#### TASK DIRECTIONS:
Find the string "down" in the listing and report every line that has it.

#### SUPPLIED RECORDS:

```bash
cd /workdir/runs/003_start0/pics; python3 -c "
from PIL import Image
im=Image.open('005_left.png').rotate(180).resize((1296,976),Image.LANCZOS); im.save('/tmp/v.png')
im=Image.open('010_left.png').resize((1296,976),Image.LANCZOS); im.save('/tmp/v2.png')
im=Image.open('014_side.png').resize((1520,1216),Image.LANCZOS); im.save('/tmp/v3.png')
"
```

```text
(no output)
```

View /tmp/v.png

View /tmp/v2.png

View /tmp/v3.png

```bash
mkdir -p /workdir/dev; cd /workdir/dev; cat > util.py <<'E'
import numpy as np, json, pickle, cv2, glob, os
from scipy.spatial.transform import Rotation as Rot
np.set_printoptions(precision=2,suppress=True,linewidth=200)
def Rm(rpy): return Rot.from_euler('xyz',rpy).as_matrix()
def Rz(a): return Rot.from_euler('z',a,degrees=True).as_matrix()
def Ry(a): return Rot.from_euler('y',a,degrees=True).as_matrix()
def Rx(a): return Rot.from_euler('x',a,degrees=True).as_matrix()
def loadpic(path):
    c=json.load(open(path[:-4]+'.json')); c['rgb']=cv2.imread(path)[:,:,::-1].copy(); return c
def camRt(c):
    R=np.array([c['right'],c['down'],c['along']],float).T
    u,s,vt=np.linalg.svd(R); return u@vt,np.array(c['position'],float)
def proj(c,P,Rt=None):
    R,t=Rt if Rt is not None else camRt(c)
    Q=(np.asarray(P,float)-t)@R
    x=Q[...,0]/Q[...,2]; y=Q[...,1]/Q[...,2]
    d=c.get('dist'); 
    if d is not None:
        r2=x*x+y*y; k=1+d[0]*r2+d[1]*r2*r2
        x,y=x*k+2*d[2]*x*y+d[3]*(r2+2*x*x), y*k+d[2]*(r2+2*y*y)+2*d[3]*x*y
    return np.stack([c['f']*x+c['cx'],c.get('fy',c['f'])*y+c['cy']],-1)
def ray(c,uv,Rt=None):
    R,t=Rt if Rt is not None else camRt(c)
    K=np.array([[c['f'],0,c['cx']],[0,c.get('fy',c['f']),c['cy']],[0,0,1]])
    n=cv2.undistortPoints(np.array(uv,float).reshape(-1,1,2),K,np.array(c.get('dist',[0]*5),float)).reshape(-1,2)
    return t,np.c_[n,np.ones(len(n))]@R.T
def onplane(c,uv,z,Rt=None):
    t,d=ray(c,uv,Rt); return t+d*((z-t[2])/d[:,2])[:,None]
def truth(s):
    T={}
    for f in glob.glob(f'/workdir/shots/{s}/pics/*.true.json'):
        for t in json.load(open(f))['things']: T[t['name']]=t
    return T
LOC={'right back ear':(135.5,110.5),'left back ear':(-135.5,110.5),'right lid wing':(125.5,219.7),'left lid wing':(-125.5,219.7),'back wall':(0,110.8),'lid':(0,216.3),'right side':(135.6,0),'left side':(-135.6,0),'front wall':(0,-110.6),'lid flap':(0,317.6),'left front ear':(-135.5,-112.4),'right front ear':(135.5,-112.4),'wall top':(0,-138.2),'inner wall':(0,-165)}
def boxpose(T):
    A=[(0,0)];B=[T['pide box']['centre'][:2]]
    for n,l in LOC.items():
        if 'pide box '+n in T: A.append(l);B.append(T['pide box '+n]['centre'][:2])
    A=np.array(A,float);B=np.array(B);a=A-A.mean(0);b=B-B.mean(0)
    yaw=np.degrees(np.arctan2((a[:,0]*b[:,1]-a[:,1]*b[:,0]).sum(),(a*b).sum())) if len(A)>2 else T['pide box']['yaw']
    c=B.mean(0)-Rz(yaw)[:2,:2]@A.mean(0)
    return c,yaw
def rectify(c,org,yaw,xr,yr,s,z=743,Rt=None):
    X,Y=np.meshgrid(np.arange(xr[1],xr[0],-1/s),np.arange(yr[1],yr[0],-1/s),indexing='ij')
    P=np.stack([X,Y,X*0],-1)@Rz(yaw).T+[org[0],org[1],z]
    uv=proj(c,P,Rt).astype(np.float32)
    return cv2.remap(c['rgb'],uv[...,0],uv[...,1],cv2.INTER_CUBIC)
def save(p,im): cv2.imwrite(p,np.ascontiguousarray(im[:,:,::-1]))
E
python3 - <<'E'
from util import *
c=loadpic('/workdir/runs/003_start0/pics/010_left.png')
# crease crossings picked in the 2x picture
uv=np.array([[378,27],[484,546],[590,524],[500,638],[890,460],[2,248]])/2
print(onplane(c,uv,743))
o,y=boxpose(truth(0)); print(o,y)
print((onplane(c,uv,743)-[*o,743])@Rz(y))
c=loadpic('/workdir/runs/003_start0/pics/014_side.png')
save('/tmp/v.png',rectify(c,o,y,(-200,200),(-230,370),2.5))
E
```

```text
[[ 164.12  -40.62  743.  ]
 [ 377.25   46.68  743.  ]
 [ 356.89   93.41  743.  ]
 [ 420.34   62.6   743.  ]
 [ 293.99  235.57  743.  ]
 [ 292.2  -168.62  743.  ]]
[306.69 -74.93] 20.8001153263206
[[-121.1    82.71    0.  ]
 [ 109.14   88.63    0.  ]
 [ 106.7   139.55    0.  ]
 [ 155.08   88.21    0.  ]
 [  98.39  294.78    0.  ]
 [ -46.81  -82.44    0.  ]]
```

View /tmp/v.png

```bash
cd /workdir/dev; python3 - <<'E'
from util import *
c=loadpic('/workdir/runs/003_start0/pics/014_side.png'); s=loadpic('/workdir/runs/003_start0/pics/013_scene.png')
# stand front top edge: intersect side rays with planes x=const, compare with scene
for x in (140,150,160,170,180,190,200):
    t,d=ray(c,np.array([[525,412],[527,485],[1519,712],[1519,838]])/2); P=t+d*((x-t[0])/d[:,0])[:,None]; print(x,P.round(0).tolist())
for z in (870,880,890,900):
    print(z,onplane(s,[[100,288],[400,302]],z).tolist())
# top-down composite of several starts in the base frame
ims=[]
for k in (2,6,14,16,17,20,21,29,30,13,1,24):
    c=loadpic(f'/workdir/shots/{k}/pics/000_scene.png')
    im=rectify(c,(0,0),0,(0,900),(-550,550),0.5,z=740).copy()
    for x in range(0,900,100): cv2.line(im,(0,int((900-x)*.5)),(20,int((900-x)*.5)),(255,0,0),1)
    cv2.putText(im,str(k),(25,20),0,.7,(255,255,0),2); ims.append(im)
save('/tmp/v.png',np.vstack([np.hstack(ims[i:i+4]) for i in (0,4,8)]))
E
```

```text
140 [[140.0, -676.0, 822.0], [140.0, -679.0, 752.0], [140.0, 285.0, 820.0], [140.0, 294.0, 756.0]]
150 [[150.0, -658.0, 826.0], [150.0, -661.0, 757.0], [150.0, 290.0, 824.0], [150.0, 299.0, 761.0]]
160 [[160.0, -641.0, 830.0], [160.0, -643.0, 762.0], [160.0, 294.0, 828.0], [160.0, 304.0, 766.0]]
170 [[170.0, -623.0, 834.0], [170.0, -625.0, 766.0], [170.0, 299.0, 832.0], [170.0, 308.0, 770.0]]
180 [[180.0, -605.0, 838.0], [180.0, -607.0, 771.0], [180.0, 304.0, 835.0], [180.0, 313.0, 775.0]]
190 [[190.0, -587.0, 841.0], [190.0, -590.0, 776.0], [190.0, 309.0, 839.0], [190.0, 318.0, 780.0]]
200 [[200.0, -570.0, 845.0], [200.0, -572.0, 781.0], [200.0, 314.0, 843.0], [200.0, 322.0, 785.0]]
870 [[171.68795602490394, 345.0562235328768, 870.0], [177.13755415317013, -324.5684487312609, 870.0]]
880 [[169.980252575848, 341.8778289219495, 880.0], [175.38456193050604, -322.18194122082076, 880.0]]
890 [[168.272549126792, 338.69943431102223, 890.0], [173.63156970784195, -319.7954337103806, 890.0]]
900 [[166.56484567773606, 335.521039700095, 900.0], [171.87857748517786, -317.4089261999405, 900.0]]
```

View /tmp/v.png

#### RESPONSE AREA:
    R=np.array([c['right'],c['down'],c['along']],float).T
# top-down composite of several starts in the base frame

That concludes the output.